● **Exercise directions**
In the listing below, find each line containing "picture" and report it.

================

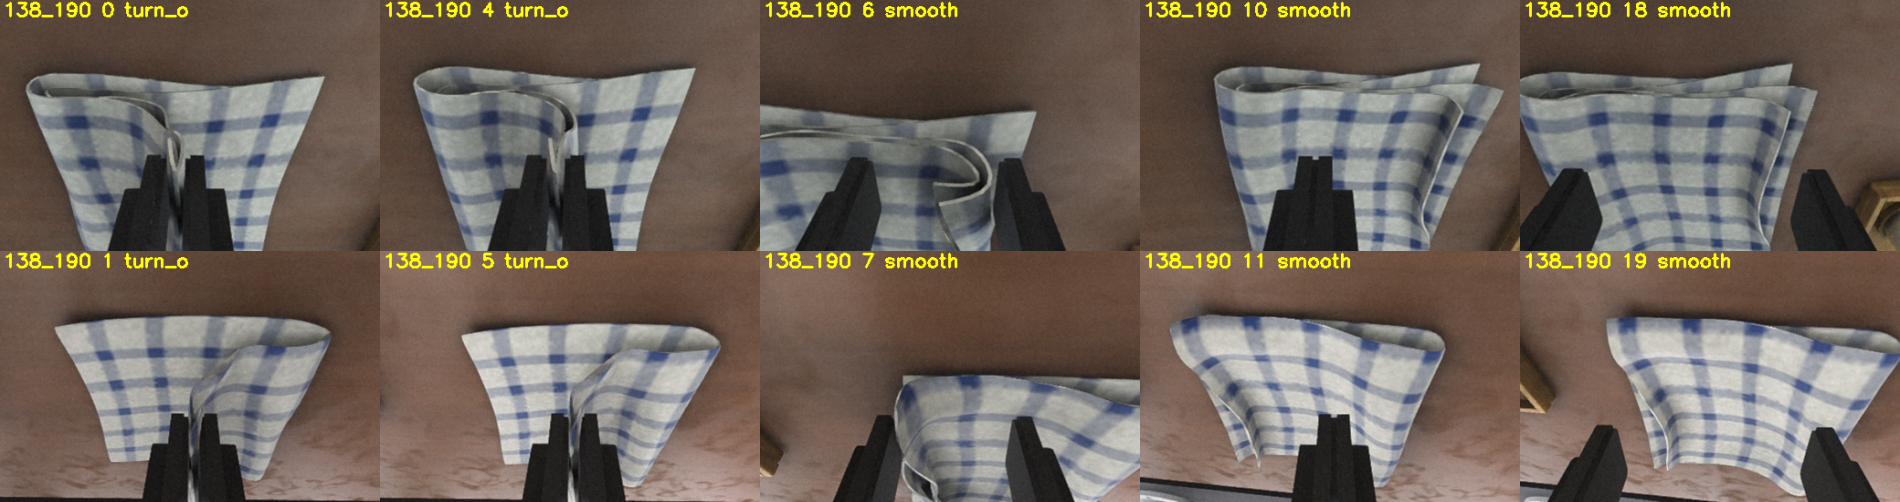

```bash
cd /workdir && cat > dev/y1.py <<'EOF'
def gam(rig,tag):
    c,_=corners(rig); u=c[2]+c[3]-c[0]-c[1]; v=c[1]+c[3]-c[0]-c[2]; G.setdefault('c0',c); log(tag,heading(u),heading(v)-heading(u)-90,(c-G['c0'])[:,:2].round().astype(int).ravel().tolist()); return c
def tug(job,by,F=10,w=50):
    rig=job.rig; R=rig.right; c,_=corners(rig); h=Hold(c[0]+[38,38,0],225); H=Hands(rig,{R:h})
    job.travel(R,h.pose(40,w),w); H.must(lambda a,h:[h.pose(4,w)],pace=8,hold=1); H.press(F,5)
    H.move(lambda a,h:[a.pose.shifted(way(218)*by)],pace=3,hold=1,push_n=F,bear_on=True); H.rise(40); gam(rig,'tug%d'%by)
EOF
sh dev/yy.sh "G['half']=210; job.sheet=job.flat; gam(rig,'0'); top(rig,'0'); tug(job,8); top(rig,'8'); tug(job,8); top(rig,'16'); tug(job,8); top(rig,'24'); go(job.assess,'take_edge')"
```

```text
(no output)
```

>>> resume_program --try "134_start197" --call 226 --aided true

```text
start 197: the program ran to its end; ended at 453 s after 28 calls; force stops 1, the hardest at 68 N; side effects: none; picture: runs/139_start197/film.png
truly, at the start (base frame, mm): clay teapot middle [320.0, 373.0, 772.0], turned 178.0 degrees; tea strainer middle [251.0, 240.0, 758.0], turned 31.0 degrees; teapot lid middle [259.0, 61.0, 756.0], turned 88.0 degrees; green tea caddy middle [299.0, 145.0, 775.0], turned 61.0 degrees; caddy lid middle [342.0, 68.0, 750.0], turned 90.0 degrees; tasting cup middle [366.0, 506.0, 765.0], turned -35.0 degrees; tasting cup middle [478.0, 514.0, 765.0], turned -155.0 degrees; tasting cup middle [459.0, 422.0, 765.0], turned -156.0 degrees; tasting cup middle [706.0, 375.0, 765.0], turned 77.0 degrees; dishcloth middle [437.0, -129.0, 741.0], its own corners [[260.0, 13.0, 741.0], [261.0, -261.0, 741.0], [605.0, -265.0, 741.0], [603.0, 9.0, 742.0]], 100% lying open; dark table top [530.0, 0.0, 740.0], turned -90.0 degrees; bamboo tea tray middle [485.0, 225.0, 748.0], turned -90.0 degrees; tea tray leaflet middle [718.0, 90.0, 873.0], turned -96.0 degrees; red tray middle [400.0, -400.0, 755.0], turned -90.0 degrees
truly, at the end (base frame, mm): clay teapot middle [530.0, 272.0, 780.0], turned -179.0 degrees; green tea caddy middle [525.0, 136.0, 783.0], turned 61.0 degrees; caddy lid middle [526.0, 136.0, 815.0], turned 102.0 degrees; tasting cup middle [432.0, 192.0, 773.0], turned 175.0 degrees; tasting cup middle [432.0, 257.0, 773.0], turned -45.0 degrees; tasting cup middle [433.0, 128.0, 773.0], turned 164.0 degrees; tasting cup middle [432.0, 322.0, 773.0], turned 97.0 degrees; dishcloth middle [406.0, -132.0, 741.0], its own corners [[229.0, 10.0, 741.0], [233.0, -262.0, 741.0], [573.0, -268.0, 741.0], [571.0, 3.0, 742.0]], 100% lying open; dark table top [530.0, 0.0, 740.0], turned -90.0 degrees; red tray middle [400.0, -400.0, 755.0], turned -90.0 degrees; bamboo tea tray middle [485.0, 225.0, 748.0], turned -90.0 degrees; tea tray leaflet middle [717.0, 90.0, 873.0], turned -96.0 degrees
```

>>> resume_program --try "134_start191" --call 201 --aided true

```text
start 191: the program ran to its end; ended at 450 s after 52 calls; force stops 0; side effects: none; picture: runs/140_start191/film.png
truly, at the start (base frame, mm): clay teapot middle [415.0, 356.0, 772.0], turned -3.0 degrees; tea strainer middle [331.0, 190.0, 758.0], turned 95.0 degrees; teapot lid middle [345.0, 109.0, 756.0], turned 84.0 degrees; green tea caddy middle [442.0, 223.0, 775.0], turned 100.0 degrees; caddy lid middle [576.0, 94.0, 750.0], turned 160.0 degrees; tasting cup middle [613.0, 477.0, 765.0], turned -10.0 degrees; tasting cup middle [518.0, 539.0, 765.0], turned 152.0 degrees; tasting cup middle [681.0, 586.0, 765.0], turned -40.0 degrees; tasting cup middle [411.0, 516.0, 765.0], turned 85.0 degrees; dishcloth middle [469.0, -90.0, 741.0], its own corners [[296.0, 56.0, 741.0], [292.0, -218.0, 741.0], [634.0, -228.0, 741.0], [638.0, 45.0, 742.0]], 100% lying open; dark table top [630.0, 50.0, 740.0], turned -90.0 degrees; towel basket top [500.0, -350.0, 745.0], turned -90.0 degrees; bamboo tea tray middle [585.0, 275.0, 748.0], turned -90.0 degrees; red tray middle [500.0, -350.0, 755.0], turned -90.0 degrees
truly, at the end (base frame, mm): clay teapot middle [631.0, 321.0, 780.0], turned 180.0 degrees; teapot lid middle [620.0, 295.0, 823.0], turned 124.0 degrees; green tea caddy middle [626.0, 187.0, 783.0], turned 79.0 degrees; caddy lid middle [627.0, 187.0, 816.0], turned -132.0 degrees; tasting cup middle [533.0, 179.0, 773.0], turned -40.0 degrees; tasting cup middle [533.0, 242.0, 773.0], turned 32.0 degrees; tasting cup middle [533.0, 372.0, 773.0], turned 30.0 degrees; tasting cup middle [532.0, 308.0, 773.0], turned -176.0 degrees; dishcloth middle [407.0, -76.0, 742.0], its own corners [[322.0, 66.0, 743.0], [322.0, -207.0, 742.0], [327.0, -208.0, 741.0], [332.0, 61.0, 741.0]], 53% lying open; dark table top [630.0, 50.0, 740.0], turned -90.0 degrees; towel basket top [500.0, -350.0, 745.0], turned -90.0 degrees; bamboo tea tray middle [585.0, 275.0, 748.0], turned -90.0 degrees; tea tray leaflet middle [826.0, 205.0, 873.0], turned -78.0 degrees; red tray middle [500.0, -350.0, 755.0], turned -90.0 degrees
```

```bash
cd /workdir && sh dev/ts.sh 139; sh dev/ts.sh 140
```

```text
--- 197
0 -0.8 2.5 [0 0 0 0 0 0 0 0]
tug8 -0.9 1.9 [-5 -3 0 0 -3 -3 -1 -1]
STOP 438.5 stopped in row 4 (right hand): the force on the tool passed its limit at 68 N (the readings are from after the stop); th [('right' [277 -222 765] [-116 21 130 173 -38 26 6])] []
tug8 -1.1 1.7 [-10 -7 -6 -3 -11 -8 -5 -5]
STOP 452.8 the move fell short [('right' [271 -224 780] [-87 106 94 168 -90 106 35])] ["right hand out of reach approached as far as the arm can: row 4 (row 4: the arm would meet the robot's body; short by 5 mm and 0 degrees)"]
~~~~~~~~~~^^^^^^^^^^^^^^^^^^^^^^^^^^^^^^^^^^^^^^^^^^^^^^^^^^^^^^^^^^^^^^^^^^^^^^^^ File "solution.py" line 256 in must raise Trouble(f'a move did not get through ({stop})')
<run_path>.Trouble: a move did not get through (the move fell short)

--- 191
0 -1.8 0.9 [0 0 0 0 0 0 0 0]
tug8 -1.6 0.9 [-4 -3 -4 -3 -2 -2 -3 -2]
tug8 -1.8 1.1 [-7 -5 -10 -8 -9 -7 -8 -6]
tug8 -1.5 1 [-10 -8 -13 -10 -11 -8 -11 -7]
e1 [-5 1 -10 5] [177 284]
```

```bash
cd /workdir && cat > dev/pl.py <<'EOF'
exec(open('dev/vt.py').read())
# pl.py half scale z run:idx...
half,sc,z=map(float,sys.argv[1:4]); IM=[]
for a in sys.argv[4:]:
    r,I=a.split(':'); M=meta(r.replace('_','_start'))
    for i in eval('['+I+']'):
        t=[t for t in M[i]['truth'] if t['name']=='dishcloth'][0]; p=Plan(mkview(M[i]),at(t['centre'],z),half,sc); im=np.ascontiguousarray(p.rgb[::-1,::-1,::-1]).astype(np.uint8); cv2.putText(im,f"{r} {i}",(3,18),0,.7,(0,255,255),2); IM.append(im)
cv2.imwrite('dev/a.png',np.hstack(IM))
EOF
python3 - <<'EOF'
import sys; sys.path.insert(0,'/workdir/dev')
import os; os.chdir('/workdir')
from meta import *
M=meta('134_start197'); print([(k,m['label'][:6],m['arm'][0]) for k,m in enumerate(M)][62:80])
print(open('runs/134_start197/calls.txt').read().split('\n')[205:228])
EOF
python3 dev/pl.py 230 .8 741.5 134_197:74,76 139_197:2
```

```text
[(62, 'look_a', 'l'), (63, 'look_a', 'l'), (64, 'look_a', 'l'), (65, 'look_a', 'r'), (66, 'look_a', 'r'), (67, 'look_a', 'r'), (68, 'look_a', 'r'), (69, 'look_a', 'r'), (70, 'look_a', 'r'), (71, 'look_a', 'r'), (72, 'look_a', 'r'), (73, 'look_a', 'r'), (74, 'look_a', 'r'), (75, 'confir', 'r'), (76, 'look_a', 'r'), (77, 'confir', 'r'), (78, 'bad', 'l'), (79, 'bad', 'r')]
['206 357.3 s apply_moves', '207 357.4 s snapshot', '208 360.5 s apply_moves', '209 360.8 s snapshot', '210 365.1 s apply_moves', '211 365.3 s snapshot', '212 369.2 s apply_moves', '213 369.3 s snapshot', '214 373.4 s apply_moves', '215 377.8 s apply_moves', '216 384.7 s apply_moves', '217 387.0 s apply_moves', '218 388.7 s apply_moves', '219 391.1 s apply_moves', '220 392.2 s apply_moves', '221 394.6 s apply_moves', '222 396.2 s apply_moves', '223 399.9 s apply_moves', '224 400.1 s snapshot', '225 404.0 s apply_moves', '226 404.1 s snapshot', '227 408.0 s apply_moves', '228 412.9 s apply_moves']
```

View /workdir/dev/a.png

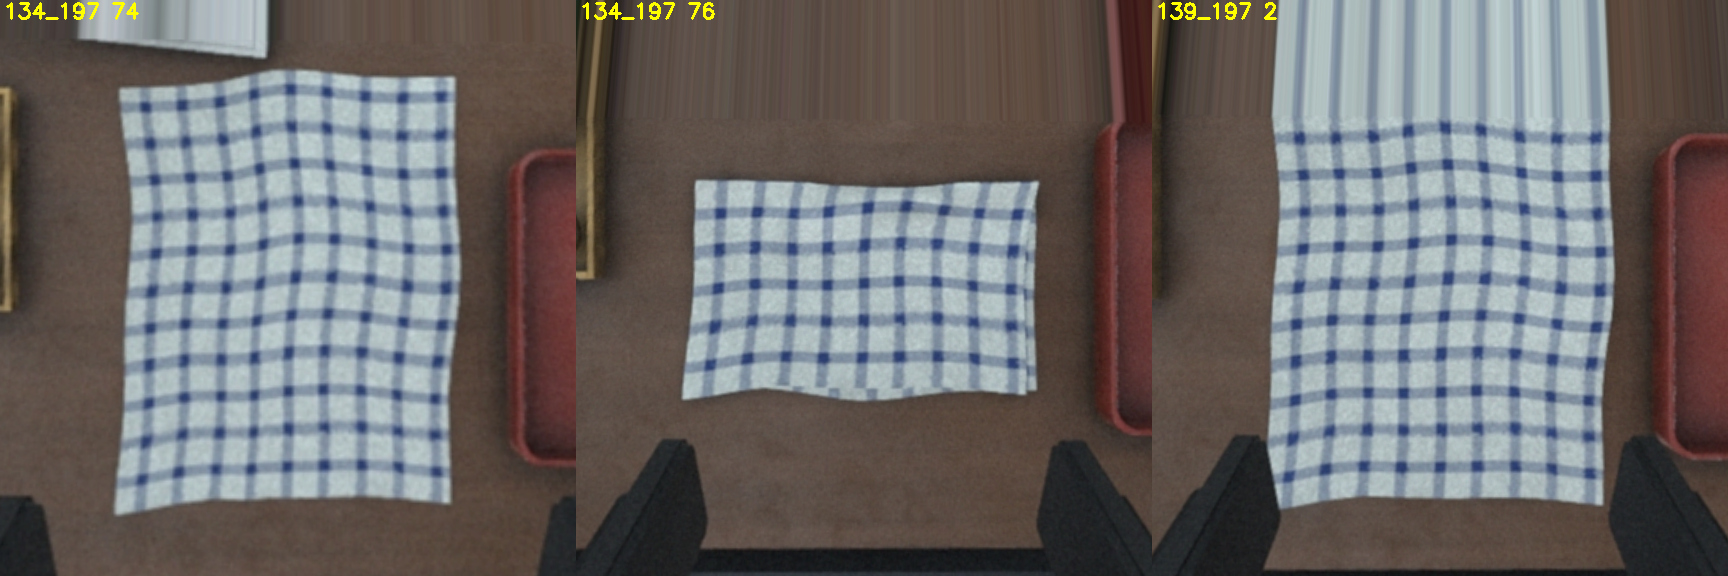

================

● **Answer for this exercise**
start 197: the program ran to its end; ended at 453 s after 28 calls; force stops 1, the hardest at 68 N; side effects: none; picture: runs/139_start197/film.png
start 191: the program ran to its end; ended at 450 s after 52 calls; force stops 0; side effects: none; picture: runs/140_start191/film.png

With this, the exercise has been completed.